Alkollü olduğu için yürümeyi tercih etmiştik hava biraz soğuktu. Benim de Sanlı'ya yapışmam için neden çıkmıştı. Koluna yapışarak konser alanından çorbacıya doğru birbirimizle şakalaşarak yürüdük. Her saniye ağzından sigarası eksik olmayan, hatta fotoğraflarda bile elinde sigarası olan adam sırf ben sevmiyorum, içmiyorum diye kaç saat takılırsak takılalım tek dal içmiyordu. Dışarıdan Teoman-Kaan Tangöze karışımı olan aşırı umursamaz, serseri görünümlü bu adamın bu denli düşünceli olabileceğini tahmin edemezdim.

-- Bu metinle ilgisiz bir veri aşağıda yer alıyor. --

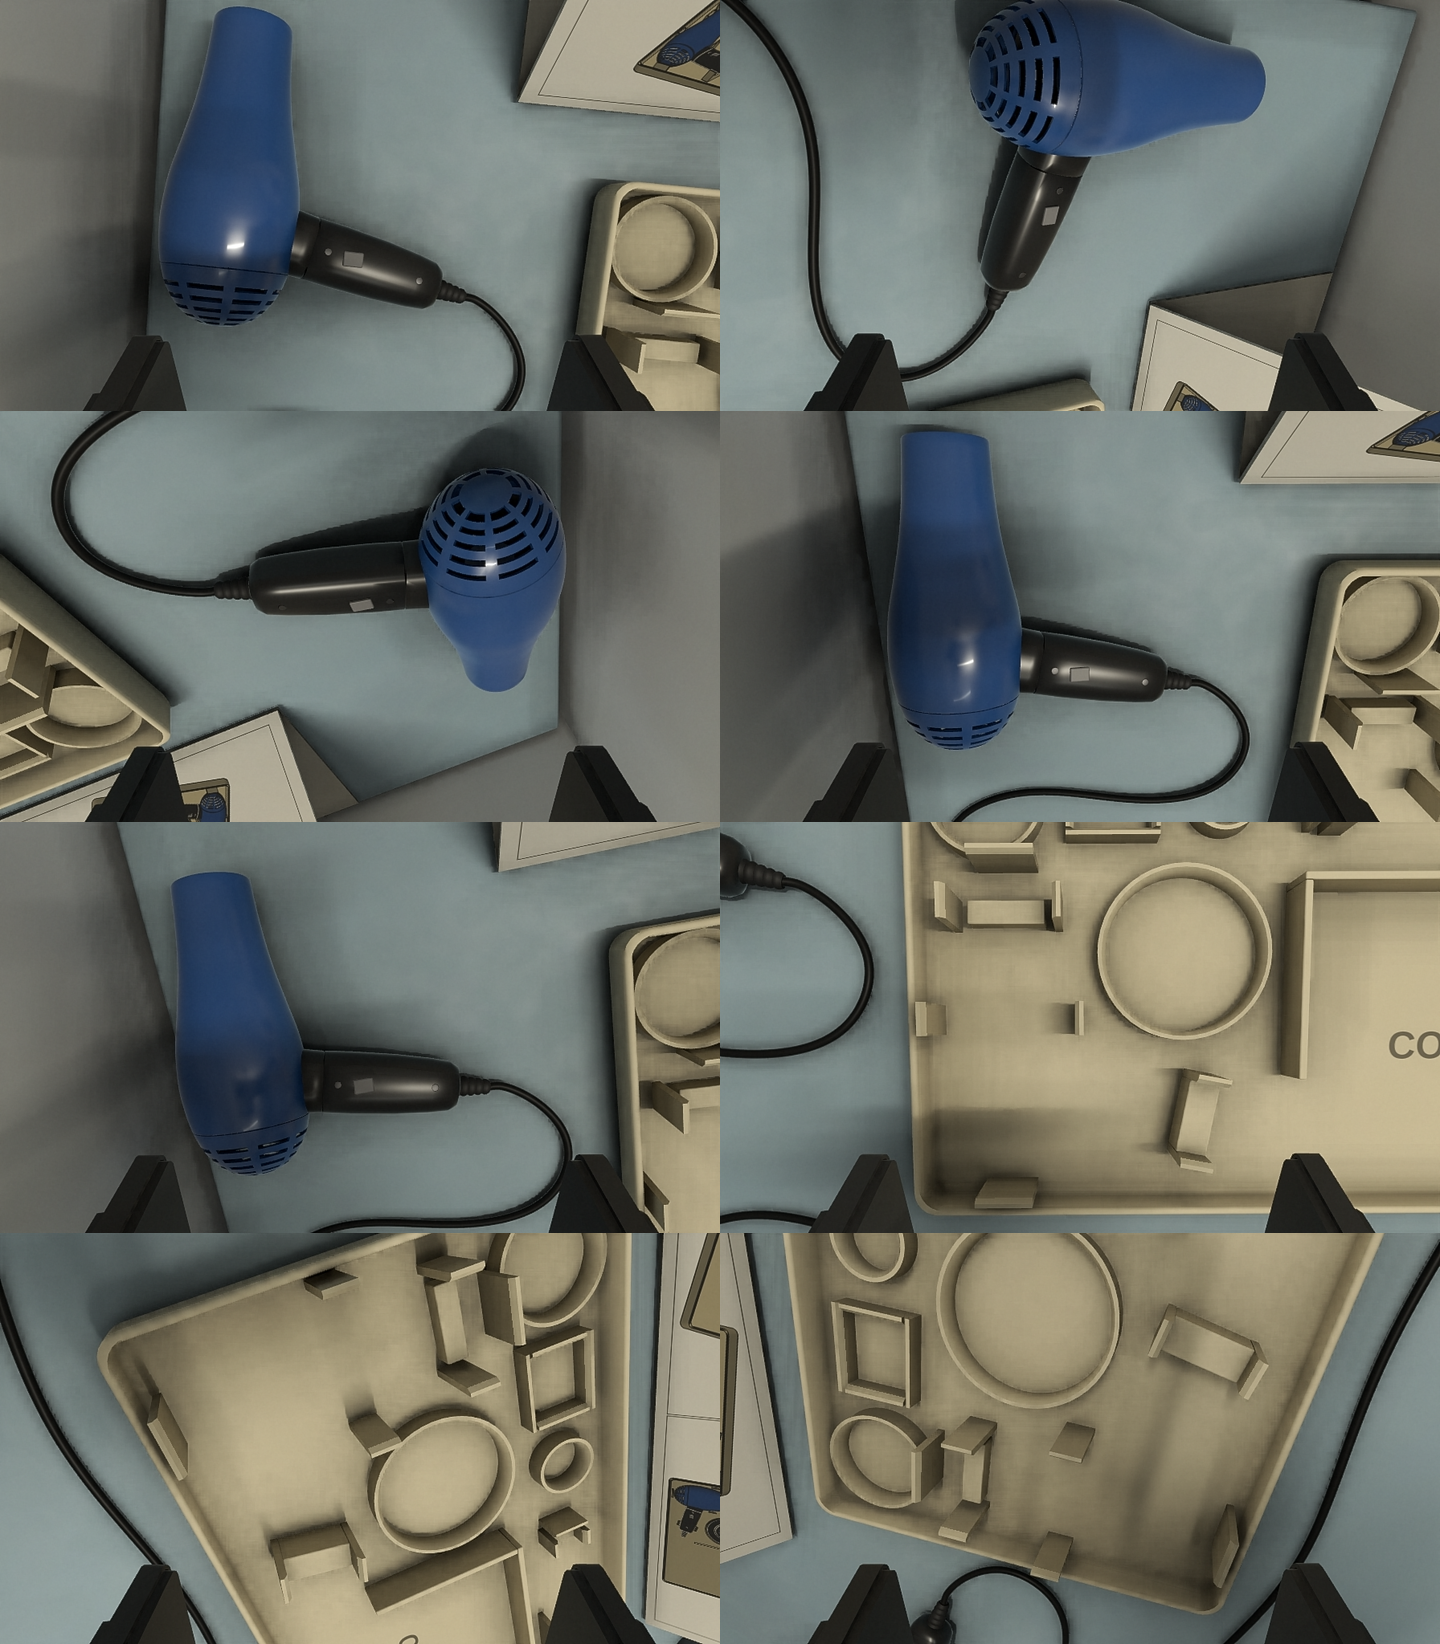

Çorbacıya vardığımızda her yerin çok dolu olduğunu görünce şaşırdım. Sanlı çalışanlardan biriyle sohbet kurarak bize masa ayarlamıştı bile. Karşıma oturmak yerine yanıma oturarak deri ceketini çıkarttı ve boş sandalyeye bıraktı.
'Ben onu şöyle alayım.' Ceketi bıraktığı yerden alıp omzumun üzerine attım. Sanlı gülerek burnuma dokundu.
'Donmuşsun niye söylemedin?' Omuz silkip önüme gelen mercimek çorbasını içmeye başladım.
'Bir şey olmaz.' Daha fazla konuşmadan dip dibe çorbalarımızı içtik. Dizini benimkine değdiriyordu ve arada bir bakıp suratımdan ortamı sevip sevmediğimi ölçmeye çalışıyordu.
'Sevdim burayı, güzelmiş.'
'Ben de bütün sevgililerimi buraya getiririm hep.' Dalga geçtiğini bilmeme rağmen bacağına vurdum. Terbiyesiz.
'Tamam kızma sadece seni getirdim onları daha iyi yerlere götürdüm.' Uzatmaya niyetleniyordu beyefendi. Tamam o zaman oynayalım.
'Benim de sevgililerim güzel restoranlara götürüyordu. Hatta bak boğazı gören var bir tane. Orada çok iyi-' Cümlemi tamamlatmadan cebinden çıkardığı parayı kasenin altına sıkıştırdı ve elimden tutarak daha doğrusu beni çekerek ayağa kalktı. Kıskanmak öyle değil böyle olur demek geldi içimden.
'Geç oldu yürü.' Elimden çekiştirmeye devam ederek çorbacıdan çıkıp zaten uzakta olmayan evine yürümeye başladık. Gerçi benim evime de yürüyor olabilirdik çünkü birbirine çok yakınlardı.
'Benim eve gitmem lazım. Yarın iş var.' Konuşmadan başını salladı hala ceketi bendeydi. Yüzüme bakmadan yürümesi sinirimi bozduğu için elini sıkarak olduğum yerde durdum. O da dolaylı yoldan durmak zorunda kaldı.
'Şaka yaptım Sanlı. Sevgilim falan beni boğazda yemeğe götürmedi. Hatta en fazla iki kişiyle falan görüşmüşümdür. Kıskandın diye bana soğuk yapma.' Kaşlarımı çatarak baktığım suratı bir anda değişmiş gülmeye başlamıştı.
'Sen benimle oynamak mı istiyorsun Güneş hanım?' Sırıtarak elimden çekerek kendine yapıştırdığında dayanamayarak gülümsedim.
'Bana böyle soğuk yaparsan sana tekme atmak zorunda kalırım Sanlı.' Asla takmadığı tehditime gülerek yanağımdan öptü ve apartmanımın önüne geldik. Hızla belime sarılıp beni kendine çekerek bel oyuntumu okşadığında yutkundum. Başını yana eğip yüzünü benimkine yaklaştırdı ve nefesi benimkini okşadı. Ellerimi boynuna doladığımda onun da benim gibi heyecandan yutkunduğunu fark ederek sırıttım.
'Bayılıyorsun bana.' Dedi derinden gelen bir sesle.
'Sen de bana.' Gülümseyerek dudaklarımızı birleştirdiğinde dünyada sadece ikimiz varmışız gibi hissediyordum. Her şey karanlık sadece o aydınlıktı. Dudaklarımız ahenkle hareket ederken soluklanmak için geri çekildim.
'Yarın iş var.' Mızmızlanarak gözlerine baktım. Gitmek istemiyordum, gitmesini de istemiyordum.
'Şimdi bırakmazsam hiç bırakamam seni. Hadi.' Ellerini yavaşça benden çektiğinde şimdiden üşümüştüm yokluğunda. O bana çantamı verdi ben de ceketini çıkartmaya yeltendiğimde kolumu tutarak beni durdurdu.
'Sana daha çok yakıştı Güneş'im. İyi geceler.' Yanağından öpüp vedalaşarak apartmanımın eski dar merdivenlerinden leyla gibi gülerek çıkmaya başladım. Çantamdan anahtarı aldığımda katıma gelmiştim ama kapımda görmeyi beklediğim kenarda oturmuş bir Anıl Erdem Cevizci değildi. Grupça deli bunlar.